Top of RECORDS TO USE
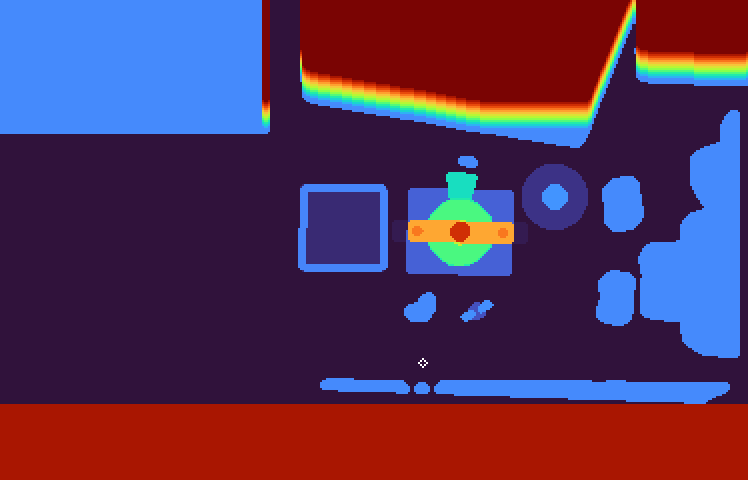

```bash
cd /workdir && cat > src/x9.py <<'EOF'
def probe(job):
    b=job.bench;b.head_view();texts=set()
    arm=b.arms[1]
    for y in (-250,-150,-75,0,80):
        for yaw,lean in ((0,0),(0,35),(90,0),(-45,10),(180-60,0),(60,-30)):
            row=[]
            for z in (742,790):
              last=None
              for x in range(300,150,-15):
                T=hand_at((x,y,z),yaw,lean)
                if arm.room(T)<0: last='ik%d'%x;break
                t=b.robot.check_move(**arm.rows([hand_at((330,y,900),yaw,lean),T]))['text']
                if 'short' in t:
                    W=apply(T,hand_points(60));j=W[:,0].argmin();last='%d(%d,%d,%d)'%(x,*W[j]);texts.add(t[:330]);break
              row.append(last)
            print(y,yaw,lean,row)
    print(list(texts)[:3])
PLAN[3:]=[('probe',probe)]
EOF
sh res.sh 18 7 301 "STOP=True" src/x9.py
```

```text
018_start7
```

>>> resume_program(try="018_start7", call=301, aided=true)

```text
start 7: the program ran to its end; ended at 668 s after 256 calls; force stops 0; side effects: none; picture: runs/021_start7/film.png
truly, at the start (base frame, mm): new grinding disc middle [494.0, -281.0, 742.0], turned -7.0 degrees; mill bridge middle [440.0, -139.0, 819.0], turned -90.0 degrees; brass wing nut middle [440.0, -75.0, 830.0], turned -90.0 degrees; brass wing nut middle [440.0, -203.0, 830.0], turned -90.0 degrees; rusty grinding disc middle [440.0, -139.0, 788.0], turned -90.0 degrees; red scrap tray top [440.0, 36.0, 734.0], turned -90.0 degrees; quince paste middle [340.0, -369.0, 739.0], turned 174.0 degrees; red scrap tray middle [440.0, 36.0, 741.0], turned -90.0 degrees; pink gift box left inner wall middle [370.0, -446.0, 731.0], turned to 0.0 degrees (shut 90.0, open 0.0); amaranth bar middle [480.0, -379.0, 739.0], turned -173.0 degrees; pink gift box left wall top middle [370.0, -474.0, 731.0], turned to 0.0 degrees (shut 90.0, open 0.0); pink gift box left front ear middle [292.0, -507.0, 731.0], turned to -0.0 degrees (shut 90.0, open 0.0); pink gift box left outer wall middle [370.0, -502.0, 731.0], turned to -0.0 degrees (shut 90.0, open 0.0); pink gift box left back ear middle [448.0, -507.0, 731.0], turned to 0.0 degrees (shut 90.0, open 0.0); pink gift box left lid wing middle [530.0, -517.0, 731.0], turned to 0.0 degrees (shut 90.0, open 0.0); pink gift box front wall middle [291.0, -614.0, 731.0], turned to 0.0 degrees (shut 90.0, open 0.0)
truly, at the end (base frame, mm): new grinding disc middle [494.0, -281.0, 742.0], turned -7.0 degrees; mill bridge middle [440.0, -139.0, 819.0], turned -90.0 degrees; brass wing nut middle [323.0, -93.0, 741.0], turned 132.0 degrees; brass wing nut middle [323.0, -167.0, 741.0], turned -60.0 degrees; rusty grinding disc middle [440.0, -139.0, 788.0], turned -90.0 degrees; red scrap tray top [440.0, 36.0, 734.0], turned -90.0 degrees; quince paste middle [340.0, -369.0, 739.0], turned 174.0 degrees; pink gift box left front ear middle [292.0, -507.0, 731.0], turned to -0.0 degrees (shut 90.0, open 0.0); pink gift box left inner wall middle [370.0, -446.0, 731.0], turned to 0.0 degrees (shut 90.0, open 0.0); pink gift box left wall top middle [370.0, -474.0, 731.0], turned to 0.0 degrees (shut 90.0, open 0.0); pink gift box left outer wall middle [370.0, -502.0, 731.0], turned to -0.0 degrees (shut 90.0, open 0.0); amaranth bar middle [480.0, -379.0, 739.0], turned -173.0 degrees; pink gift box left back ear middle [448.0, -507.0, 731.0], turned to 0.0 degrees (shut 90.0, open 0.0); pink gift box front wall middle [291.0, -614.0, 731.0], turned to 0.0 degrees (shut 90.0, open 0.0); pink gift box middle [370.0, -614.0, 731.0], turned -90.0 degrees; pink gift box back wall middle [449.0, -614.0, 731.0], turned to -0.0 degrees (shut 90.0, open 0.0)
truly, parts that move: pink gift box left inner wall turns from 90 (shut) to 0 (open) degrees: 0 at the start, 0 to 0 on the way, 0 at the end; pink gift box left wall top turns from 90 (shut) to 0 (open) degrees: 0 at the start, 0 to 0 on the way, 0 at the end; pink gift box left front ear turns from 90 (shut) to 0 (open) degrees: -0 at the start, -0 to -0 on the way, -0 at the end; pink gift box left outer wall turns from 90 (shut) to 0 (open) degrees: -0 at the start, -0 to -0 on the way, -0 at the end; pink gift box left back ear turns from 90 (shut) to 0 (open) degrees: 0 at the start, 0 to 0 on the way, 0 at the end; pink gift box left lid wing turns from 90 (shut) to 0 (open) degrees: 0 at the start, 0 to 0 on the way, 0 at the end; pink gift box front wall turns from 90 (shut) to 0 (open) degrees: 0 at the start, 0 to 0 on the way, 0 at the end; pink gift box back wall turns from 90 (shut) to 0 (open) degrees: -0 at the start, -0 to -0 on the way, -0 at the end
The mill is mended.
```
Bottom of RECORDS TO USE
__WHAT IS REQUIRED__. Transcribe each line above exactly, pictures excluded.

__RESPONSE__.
```bash
cd /workdir && cat > src/x9.py <<'EOF'
def probe(job):
    b=job.bench;b.head_view();texts=set()
    arm=b.arms[1]
    for y in (-250,-150,-75,0,80):
        for yaw,lean in ((0,0),(0,35),(90,0),(-45,10),(180-60,0),(60,-30)):
            row=[]
            for z in (742,790):
              last=None
              for x in range(300,150,-15):
                T=hand_at((x,y,z),yaw,lean)
                if arm.room(T)<0: last='ik%d'%x;break
                t=b.robot.check_move(**arm.rows([hand_at((330,y,900),yaw,lean),T]))['text']
                if 'short' in t:
                    W=apply(T,hand_points(60));j=W[:,0].argmin();last='%d(%d,%d,%d)'%(x,*W[j]);texts.add(t[:330]);break
              row.append(last)
            print(y,yaw,lean,row)
    print(list(texts)[:3])
PLAN[3:]=[('probe',probe)]
EOF
sh res.sh 18 7 301 "STOP=True" src/x9.py
```

```text
018_start7
```

>>> resume_program(try="018_start7", call=301, aided=true)

```text
start 7: the program ran to its end; ended at 668 s after 256 calls; force stops 0; side effects: none; picture: runs/021_start7/film.png
truly, at the start (base frame, mm): new grinding disc middle [494.0, -281.0, 742.0], turned -7.0 degrees; mill bridge middle [440.0, -139.0, 819.0], turned -90.0 degrees; brass wing nut middle [440.0, -75.0, 830.0], turned -90.0 degrees; brass wing nut middle [440.0, -203.0, 830.0], turned -90.0 degrees; rusty grinding disc middle [440.0, -139.0, 788.0], turned -90.0 degrees; red scrap tray top [440.0, 36.0, 734.0], turned -90.0 degrees; quince paste middle [340.0, -369.0, 739.0], turned 174.0 degrees; red scrap tray middle [440.0, 36.0, 741.0], turned -90.0 degrees; pink gift box left inner wall middle [370.0, -446.0, 731.0], turned to 0.0 degrees (shut 90.0, open 0.0); amaranth bar middle [480.0, -379.0, 739.0], turned -173.0 degrees; pink gift box left wall top middle [370.0, -474.0, 731.0], turned to 0.0 degrees (shut 90.0, open 0.0); pink gift box left front ear middle [292.0, -507.0, 731.0], turned to -0.0 degrees (shut 90.0, open 0.0); pink gift box left outer wall middle [370.0, -502.0, 731.0], turned to -0.0 degrees (shut 90.0, open 0.0); pink gift box left back ear middle [448.0, -507.0, 731.0], turned to 0.0 degrees (shut 90.0, open 0.0); pink gift box left lid wing middle [530.0, -517.0, 731.0], turned to 0.0 degrees (shut 90.0, open 0.0); pink gift box front wall middle [291.0, -614.0, 731.0], turned to 0.0 degrees (shut 90.0, open 0.0)
truly, at the end (base frame, mm): new grinding disc middle [494.0, -281.0, 742.0], turned -7.0 degrees; mill bridge middle [440.0, -139.0, 819.0], turned -90.0 degrees; brass wing nut middle [323.0, -93.0, 741.0], turned 132.0 degrees; brass wing nut middle [323.0, -167.0, 741.0], turned -60.0 degrees; rusty grinding disc middle [440.0, -139.0, 788.0], turned -90.0 degrees; red scrap tray top [440.0, 36.0, 734.0], turned -90.0 degrees; quince paste middle [340.0, -369.0, 739.0], turned 174.0 degrees; pink gift box left front ear middle [292.0, -507.0, 731.0], turned to -0.0 degrees (shut 90.0, open 0.0); pink gift box left inner wall middle [370.0, -446.0, 731.0], turned to 0.0 degrees (shut 90.0, open 0.0); pink gift box left wall top middle [370.0, -474.0, 731.0], turned to 0.0 degrees (shut 90.0, open 0.0); pink gift box left outer wall middle [370.0, -502.0, 731.0], turned to -0.0 degrees (shut 90.0, open 0.0); amaranth bar middle [480.0, -379.0, 739.0], turned -173.0 degrees; pink gift box left back ear middle [448.0, -507.0, 731.0], turned to 0.0 degrees (shut 90.0, open 0.0); pink gift box front wall middle [291.0, -614.0, 731.0], turned to 0.0 degrees (shut 90.0, open 0.0); pink gift box middle [370.0, -614.0, 731.0], turned -90.0 degrees; pink gift box back wall middle [449.0, -614.0, 731.0], turned to -0.0 degrees (shut 90.0, open 0.0)
truly, parts that move: pink gift box left inner wall turns from 90 (shut) to 0 (open) degrees: 0 at the start, 0 to 0 on the way, 0 at the end; pink gift box left wall top turns from 90 (shut) to 0 (open) degrees: 0 at the start, 0 to 0 on the way, 0 at the end; pink gift box left front ear turns from 90 (shut) to 0 (open) degrees: -0 at the start, -0 to -0 on the way, -0 at the end; pink gift box left outer wall turns from 90 (shut) to 0 (open) degrees: -0 at the start, -0 to -0 on the way, -0 at the end; pink gift box left back ear turns from 90 (shut) to 0 (open) degrees: 0 at the start, 0 to 0 on the way, 0 at the end; pink gift box left lid wing turns from 90 (shut) to 0 (open) degrees: 0 at the start, 0 to 0 on the way, 0 at the end; pink gift box front wall turns from 90 (shut) to 0 (open) degrees: 0 at the start, 0 to 0 on the way, 0 at the end; pink gift box back wall turns from 90 (shut) to 0 (open) degrees: -0 at the start, -0 to -0 on the way, -0 at the end
The mill is mended.
```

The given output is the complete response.